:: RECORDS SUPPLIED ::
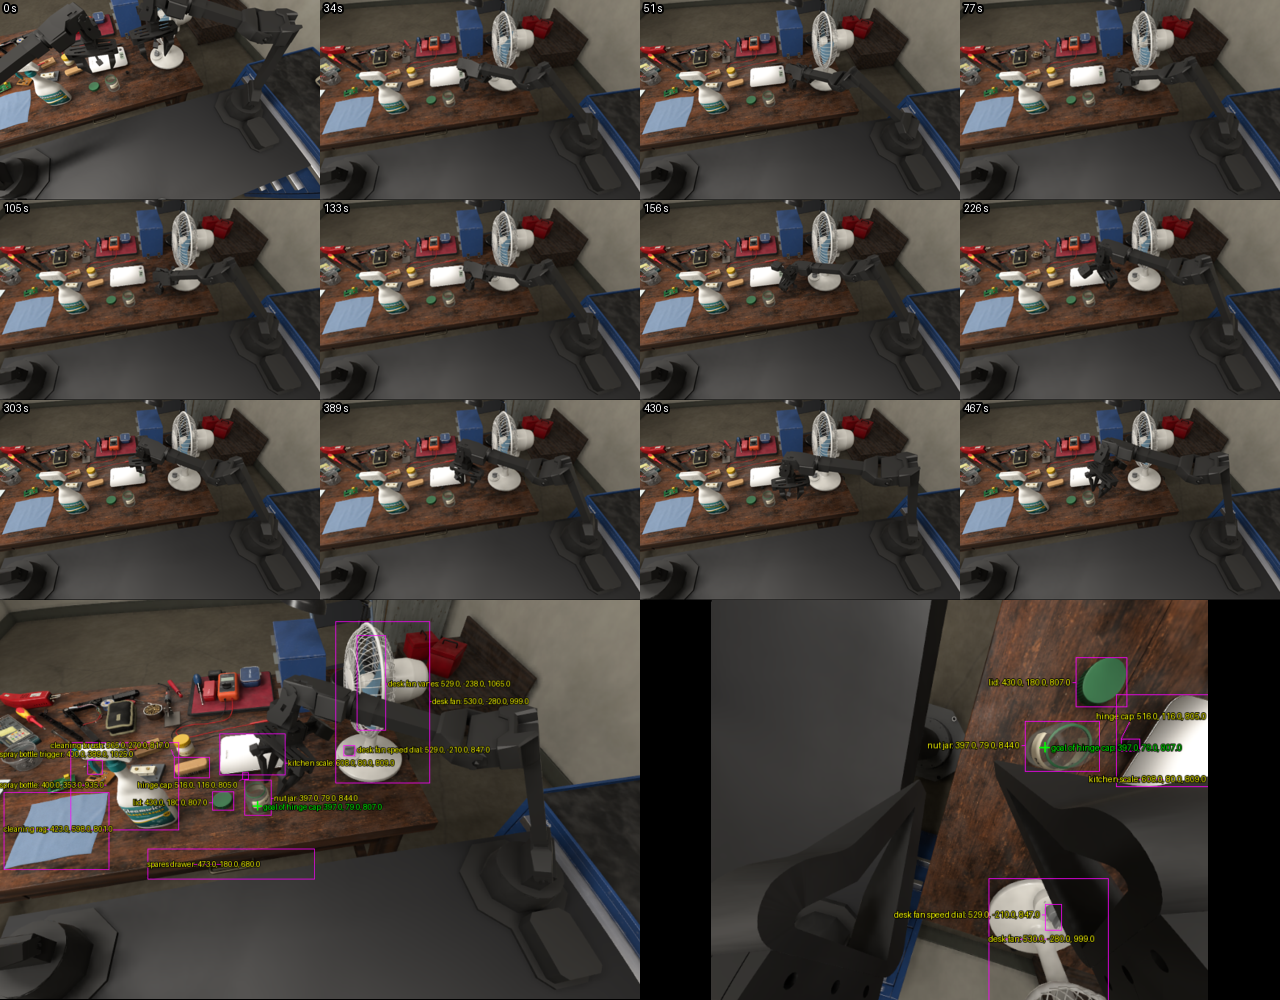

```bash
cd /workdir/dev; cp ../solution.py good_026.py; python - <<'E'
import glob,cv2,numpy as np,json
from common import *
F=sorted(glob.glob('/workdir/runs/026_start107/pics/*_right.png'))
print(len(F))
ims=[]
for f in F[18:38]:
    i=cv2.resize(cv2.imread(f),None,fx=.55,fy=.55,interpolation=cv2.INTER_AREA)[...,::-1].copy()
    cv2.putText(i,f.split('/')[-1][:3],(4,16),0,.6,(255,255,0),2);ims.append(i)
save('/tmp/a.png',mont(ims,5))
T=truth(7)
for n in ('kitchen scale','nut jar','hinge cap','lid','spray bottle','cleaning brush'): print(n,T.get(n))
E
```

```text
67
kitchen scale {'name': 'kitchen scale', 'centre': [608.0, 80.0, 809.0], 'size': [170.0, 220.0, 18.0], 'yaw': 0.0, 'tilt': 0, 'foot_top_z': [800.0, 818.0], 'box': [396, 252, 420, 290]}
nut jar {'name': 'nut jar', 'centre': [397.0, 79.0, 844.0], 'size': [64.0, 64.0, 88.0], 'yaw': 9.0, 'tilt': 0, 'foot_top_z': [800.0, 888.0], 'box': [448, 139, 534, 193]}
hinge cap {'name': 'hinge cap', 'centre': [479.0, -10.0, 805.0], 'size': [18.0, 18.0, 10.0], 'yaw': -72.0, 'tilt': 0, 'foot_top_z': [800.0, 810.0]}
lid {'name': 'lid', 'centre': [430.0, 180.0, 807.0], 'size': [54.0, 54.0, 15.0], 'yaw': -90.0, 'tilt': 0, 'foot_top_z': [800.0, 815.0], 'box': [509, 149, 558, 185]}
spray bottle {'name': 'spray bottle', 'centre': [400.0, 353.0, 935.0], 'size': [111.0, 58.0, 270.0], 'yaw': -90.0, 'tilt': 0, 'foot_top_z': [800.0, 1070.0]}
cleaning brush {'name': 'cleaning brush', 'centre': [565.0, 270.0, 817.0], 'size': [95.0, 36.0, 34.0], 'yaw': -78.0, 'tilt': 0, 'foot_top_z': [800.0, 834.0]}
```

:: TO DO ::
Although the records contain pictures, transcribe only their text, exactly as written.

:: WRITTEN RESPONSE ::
```bash
cd /workdir/dev; cp ../solution.py good_026.py; python - <<'E'
import glob,cv2,numpy as np,json
from common import *
F=sorted(glob.glob('/workdir/runs/026_start107/pics/*_right.png'))
print(len(F))
ims=[]
for f in F[18:38]:
    i=cv2.resize(cv2.imread(f),None,fx=.55,fy=.55,interpolation=cv2.INTER_AREA)[...,::-1].copy()
    cv2.putText(i,f.split('/')[-1][:3],(4,16),0,.6,(255,255,0),2);ims.append(i)
save('/tmp/a.png',mont(ims,5))
T=truth(7)
for n in ('kitchen scale','nut jar','hinge cap','lid','spray bottle','cleaning brush'): print(n,T.get(n))
E
```

```text
67
kitchen scale {'name': 'kitchen scale', 'centre': [608.0, 80.0, 809.0], 'size': [170.0, 220.0, 18.0], 'yaw': 0.0, 'tilt': 0, 'foot_top_z': [800.0, 818.0], 'box': [396, 252, 420, 290]}
nut jar {'name': 'nut jar', 'centre': [397.0, 79.0, 844.0], 'size': [64.0, 64.0, 88.0], 'yaw': 9.0, 'tilt': 0, 'foot_top_z': [800.0, 888.0], 'box': [448, 139, 534, 193]}
hinge cap {'name': 'hinge cap', 'centre': [479.0, -10.0, 805.0], 'size': [18.0, 18.0, 10.0], 'yaw': -72.0, 'tilt': 0, 'foot_top_z': [800.0, 810.0]}
lid {'name': 'lid', 'centre': [430.0, 180.0, 807.0], 'size': [54.0, 54.0, 15.0], 'yaw': -90.0, 'tilt': 0, 'foot_top_z': [800.0, 815.0], 'box': [509, 149, 558, 185]}
spray bottle {'name': 'spray bottle', 'centre': [400.0, 353.0, 935.0], 'size': [111.0, 58.0, 270.0], 'yaw': -90.0, 'tilt': 0, 'foot_top_z': [800.0, 1070.0]}
cleaning brush {'name': 'cleaning brush', 'centre': [565.0, 270.0, 817.0], 'size': [95.0, 36.0, 34.0], 'yaw': -78.0, 'tilt': 0, 'foot_top_z': [800.0, 834.0]}
```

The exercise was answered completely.